Des associations s'efforcent d'améliorer la viabilité de la culture des olives de table en Andalousie
Les organisations agricoles et le ministère espagnol de l'Agriculture s'emploient à élaborer un plan d'action visant à redresser ce secteur en difficulté.

Les organisations agricoles et le ministère espagnol de l'Agriculture collaborent à l'élaboration d'un plan d'action visant à améliorer la viabilité du secteur de l'olive de table, en difficulté, dans la communauté autonome d'Andalousie.

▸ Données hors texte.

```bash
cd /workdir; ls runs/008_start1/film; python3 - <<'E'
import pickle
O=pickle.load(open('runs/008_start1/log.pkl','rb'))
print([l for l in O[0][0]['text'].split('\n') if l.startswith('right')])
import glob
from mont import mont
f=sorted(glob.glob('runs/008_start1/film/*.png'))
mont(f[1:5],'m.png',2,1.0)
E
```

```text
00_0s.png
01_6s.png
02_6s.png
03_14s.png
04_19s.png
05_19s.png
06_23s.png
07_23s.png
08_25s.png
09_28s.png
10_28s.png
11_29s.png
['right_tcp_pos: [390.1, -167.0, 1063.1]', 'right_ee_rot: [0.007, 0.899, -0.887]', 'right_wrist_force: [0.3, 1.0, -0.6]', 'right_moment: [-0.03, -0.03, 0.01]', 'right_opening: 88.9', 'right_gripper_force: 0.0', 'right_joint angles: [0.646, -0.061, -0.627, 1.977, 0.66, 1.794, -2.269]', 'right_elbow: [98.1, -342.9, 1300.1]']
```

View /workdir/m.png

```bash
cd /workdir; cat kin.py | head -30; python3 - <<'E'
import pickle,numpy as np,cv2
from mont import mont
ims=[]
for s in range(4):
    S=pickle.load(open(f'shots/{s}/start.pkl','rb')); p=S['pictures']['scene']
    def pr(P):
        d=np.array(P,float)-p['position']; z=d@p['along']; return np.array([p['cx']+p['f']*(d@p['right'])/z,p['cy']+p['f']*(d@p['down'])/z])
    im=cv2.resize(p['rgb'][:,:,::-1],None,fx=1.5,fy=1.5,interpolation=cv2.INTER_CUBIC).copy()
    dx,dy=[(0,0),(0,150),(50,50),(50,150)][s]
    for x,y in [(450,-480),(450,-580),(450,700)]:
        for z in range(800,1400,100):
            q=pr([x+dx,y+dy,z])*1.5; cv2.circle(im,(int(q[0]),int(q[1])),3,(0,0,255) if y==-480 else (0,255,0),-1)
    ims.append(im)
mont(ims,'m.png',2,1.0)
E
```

L'Institut andalou de recherche et de formation en agriculture et pêche, l'Association agraire des jeunes agriculteurs, l'Organisme de coordination des agriculteurs et éleveurs, l'Union des petits agriculteurs et éleveurs, la Fédération andalouse des coopératives agricoles et Asemesa, l'association des producteurs et exportateurs d'olives de table, collaborent avec le gouvernement espagnol pour moderniser le secteur. Ensemble, ces groupes espèrent que leur secteur jouera un rôle plus important dans le Plan de développement rural de l'Andalousie.
Le groupe de travail se réunit à Séville pour discuter des moyens de rétablir la rentabilité de cette culture. Au cours des 15 dernières années, les coûts de production des variétés Manzanilla et Gordal ont dépassé les revenus tirés de leurs ventes, selon une étude réalisée en 2010 par le ministère de l’Agriculture. Au cours des cinq dernières années, plus de 8 000 hectares de ces variétés ont été arrachés rien qu’en Andalousie, en raison de leurs problèmes de rentabilité.
Séville, une province d'Andalousie, produit 80 % des olives de table espagnoles et 25 % de la production mondiale. Lors de la réunion, les représentants de l'Association agraire des jeunes agriculteurs ont souligné l'importance du secteur pour l'économie, avec 20 000 exploitations agricoles consacrées à la culture des olives de table. 400 entreprises de transformation de la région emploient 8 500 personnes.